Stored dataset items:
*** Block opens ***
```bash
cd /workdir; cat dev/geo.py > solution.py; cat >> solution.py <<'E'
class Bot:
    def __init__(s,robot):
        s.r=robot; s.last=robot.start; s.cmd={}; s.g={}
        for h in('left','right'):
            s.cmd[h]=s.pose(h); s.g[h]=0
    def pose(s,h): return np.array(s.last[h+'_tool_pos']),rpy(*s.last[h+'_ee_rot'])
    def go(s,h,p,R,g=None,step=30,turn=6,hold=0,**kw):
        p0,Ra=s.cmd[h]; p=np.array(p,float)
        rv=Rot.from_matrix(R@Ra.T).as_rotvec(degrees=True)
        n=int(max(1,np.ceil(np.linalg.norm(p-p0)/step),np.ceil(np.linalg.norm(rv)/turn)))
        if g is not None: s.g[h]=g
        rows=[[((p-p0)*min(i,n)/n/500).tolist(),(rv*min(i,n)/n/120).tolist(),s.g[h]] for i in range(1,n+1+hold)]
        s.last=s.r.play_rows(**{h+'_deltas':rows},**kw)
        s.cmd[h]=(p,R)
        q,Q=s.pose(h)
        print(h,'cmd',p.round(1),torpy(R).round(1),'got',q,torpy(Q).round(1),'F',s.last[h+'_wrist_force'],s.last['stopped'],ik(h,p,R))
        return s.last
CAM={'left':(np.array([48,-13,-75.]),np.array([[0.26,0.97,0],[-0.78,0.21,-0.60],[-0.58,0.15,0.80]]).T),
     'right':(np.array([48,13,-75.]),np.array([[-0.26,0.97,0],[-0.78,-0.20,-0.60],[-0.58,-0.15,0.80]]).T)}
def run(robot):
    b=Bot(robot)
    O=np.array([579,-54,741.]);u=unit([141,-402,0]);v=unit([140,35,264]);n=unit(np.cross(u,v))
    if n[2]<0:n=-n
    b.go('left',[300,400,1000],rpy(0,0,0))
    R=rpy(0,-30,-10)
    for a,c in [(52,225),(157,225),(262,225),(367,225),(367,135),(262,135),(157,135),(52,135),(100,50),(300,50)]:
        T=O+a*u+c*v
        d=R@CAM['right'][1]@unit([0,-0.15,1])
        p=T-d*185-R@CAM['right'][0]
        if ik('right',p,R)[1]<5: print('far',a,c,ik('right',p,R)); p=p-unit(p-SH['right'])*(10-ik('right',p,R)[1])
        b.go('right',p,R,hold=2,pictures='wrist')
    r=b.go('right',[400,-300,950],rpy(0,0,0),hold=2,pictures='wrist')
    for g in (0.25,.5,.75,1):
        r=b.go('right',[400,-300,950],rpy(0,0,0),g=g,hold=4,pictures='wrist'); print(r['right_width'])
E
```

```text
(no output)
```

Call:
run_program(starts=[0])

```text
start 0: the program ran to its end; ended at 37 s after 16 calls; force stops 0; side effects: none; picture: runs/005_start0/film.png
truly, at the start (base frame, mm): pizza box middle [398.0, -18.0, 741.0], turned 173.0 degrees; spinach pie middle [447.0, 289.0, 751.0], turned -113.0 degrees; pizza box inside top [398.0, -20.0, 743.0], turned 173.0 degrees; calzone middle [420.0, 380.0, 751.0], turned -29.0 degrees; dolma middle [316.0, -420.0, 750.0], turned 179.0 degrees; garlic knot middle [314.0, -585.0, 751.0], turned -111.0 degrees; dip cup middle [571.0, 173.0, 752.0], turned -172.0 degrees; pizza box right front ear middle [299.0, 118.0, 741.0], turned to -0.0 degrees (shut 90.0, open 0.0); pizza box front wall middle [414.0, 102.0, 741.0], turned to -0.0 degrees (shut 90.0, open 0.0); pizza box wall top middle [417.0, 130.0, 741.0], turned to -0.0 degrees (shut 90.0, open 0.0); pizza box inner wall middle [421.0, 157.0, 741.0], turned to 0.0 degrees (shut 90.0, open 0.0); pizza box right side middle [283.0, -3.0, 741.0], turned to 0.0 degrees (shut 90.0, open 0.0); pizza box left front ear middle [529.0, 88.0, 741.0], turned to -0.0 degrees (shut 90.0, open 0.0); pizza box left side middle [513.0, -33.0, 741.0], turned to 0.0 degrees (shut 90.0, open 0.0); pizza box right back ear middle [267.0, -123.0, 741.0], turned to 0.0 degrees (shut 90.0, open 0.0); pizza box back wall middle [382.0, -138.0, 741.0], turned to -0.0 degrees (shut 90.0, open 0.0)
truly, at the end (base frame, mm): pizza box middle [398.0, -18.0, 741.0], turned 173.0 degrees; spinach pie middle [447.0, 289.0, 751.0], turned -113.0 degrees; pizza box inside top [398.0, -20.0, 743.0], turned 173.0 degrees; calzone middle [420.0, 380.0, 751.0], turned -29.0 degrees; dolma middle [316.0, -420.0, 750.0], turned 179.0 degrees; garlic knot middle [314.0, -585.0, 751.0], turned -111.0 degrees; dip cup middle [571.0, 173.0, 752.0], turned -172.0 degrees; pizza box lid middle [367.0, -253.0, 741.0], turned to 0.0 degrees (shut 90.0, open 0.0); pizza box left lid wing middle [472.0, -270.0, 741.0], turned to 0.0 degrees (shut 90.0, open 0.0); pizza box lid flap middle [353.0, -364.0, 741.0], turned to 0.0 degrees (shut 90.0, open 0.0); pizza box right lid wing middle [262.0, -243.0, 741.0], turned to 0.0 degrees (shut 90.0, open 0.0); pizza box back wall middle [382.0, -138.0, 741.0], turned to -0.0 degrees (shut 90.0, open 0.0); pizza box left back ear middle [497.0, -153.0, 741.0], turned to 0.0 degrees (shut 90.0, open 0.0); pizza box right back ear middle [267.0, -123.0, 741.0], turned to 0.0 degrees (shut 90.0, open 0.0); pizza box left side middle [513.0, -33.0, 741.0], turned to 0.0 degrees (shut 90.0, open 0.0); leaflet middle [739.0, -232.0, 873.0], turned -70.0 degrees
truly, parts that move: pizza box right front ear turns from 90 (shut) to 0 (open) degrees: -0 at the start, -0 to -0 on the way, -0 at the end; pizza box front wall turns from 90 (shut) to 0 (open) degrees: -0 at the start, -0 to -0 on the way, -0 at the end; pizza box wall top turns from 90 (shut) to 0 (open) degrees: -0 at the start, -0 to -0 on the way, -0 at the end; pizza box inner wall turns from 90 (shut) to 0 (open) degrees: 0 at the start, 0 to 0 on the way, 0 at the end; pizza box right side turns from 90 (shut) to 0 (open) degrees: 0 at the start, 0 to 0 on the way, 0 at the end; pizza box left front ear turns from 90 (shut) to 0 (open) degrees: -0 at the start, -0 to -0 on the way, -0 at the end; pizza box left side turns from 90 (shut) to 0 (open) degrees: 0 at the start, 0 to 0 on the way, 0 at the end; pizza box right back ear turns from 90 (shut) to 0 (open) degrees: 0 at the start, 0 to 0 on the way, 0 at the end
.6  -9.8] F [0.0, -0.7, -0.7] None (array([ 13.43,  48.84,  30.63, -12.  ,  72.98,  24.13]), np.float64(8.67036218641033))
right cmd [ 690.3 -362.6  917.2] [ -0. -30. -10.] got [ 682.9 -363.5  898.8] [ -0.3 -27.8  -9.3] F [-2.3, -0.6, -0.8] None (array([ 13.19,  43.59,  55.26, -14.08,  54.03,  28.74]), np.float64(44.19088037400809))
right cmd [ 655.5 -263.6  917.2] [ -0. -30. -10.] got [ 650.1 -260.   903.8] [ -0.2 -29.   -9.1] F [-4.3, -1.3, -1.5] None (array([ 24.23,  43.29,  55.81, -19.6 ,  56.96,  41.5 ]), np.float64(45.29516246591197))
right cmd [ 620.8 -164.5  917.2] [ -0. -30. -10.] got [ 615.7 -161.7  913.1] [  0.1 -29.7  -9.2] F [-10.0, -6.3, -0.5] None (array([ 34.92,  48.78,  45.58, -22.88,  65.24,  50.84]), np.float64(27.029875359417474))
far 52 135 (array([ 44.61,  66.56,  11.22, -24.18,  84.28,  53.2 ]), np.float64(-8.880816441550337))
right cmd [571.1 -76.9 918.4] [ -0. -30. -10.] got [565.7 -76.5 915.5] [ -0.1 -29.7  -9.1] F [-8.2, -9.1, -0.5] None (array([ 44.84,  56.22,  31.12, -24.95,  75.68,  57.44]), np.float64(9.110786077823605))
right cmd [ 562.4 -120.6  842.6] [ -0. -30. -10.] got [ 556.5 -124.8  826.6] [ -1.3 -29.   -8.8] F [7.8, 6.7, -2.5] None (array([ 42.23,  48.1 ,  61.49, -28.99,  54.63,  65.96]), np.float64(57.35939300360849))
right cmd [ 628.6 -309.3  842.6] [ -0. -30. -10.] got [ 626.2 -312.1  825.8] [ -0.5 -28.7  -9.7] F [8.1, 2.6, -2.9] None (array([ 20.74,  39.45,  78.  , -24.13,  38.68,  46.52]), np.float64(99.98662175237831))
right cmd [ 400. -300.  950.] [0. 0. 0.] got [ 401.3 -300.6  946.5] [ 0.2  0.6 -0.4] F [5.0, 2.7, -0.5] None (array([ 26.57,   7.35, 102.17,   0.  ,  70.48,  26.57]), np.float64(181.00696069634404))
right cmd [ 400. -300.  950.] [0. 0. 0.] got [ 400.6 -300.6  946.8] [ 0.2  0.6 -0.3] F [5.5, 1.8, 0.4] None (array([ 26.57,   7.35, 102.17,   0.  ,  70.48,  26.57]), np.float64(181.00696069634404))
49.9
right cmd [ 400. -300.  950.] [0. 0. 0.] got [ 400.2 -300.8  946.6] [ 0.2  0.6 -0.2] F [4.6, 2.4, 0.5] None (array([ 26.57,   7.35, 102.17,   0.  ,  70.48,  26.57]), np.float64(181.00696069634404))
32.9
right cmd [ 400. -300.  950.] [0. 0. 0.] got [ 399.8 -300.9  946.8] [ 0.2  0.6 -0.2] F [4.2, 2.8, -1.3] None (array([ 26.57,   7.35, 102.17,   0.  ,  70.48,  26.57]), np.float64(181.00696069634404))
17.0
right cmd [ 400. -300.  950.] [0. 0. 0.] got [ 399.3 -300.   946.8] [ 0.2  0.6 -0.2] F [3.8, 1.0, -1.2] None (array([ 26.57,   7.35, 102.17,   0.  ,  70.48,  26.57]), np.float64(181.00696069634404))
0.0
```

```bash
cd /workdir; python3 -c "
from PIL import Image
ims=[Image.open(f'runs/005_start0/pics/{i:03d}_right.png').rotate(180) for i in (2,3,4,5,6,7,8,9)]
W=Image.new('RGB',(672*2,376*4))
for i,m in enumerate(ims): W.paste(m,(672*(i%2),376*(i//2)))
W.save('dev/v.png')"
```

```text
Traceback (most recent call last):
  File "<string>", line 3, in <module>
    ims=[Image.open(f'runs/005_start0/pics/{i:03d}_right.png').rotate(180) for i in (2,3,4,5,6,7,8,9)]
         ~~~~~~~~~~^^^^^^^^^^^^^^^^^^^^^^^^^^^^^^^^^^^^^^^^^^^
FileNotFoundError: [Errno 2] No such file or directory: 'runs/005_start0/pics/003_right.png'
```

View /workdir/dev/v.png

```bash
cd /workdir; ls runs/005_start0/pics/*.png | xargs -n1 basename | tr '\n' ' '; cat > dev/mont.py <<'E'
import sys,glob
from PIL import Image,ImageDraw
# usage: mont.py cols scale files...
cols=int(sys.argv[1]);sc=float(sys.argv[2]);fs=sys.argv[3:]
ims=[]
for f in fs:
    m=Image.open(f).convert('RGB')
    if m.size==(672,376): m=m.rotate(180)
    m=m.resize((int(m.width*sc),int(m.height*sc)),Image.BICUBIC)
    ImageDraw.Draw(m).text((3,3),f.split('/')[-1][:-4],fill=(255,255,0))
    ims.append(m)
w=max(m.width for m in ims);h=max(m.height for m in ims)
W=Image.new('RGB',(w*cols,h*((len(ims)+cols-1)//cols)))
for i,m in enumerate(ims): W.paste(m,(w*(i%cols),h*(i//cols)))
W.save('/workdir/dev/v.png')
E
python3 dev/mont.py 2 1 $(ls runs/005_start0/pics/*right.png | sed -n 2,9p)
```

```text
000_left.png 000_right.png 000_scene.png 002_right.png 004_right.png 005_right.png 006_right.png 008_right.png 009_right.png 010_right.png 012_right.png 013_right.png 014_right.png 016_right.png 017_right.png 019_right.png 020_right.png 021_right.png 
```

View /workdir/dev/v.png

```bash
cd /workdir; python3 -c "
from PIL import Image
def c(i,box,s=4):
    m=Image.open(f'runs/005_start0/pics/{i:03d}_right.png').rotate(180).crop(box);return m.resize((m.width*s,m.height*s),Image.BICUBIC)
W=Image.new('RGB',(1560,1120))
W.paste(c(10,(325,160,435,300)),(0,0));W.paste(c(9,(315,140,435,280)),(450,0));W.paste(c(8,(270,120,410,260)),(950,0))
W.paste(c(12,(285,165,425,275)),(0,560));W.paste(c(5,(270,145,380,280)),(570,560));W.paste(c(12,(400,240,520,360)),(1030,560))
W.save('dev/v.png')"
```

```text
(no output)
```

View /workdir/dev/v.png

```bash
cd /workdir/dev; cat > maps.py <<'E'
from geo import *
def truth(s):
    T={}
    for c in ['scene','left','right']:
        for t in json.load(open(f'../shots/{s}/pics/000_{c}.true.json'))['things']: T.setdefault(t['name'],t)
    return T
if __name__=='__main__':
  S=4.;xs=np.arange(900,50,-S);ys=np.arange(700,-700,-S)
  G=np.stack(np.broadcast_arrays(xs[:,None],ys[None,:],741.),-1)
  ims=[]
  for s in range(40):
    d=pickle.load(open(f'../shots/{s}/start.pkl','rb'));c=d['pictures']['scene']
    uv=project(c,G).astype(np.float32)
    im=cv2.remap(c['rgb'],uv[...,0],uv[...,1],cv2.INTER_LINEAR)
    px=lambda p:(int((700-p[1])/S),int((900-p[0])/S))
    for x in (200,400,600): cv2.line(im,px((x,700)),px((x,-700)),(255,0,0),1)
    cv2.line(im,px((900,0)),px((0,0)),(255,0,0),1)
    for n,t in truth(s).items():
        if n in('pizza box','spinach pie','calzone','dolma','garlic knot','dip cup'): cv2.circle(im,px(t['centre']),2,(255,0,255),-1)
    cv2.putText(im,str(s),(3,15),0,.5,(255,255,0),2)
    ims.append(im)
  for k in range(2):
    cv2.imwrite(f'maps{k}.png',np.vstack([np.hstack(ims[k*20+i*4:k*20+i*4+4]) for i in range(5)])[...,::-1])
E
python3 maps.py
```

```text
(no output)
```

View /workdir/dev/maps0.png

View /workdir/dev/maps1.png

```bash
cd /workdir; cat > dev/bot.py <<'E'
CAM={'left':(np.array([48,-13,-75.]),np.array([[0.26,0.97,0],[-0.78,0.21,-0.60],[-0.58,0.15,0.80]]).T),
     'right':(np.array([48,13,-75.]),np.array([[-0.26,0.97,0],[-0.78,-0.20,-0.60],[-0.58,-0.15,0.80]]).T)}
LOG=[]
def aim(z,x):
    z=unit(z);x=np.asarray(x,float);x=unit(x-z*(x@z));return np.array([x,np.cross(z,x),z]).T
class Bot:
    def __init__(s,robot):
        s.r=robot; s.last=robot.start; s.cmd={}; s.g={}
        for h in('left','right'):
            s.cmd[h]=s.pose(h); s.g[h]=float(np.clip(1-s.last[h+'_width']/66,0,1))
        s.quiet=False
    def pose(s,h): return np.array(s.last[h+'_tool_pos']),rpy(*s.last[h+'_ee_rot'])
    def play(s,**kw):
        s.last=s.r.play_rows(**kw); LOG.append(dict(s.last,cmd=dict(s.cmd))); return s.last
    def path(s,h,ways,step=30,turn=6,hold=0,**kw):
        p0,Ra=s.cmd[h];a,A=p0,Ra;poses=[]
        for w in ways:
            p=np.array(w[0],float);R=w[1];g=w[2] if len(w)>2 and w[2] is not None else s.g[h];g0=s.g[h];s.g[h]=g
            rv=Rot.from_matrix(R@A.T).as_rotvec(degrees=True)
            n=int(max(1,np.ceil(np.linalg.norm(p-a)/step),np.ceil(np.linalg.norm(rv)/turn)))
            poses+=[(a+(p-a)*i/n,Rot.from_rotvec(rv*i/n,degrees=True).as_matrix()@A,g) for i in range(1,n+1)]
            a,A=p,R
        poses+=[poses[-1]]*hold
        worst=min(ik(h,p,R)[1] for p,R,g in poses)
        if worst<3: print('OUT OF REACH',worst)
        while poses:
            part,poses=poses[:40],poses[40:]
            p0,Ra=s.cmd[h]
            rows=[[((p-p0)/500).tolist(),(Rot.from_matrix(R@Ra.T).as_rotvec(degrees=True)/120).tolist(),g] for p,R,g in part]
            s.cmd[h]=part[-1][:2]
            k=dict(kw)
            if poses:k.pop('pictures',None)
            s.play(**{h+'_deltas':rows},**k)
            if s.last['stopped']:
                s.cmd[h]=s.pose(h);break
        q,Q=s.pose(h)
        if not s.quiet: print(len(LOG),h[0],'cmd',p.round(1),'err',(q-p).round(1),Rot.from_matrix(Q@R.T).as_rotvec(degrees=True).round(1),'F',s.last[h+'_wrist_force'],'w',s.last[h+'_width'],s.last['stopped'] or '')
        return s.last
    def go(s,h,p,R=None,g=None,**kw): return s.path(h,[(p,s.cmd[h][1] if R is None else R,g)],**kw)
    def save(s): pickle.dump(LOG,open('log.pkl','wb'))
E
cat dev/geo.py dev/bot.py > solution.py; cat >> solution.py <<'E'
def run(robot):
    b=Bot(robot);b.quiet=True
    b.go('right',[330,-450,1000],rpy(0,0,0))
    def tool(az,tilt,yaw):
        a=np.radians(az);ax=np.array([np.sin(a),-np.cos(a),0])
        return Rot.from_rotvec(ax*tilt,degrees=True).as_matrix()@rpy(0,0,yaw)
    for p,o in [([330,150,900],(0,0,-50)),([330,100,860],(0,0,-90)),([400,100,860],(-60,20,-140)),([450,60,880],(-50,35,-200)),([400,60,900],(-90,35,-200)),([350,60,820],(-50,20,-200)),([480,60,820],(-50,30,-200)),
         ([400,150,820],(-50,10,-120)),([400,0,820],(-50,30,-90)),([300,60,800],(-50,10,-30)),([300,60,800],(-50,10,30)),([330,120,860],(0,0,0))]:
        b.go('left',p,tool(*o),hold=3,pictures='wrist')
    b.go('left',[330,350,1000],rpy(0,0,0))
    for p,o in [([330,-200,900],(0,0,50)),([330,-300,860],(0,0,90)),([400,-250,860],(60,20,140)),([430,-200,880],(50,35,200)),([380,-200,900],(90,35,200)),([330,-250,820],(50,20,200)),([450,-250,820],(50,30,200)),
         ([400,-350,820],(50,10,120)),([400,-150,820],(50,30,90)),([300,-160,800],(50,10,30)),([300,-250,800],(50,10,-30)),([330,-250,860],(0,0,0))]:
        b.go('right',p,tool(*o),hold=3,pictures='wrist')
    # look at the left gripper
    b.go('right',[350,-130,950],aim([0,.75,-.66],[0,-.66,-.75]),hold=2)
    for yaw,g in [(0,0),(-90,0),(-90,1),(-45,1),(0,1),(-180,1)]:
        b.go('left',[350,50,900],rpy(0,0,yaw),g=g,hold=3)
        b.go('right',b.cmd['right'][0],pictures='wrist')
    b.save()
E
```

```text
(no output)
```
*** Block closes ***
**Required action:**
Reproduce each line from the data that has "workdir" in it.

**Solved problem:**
cd /workdir; cat dev/geo.py > solution.py; cat >> solution.py <<'E'
cd /workdir; python3 -c "
View /workdir/dev/v.png
cd /workdir; ls runs/005_start0/pics/*.png | xargs -n1 basename | tr '\n' ' '; cat > dev/mont.py <<'E'
W.save('/workdir/dev/v.png')
View /workdir/dev/v.png
cd /workdir; python3 -c "
View /workdir/dev/v.png
cd /workdir/dev; cat > maps.py <<'E'
View /workdir/dev/maps0.png
View /workdir/dev/maps1.png
cd /workdir; cat > dev/bot.py <<'E'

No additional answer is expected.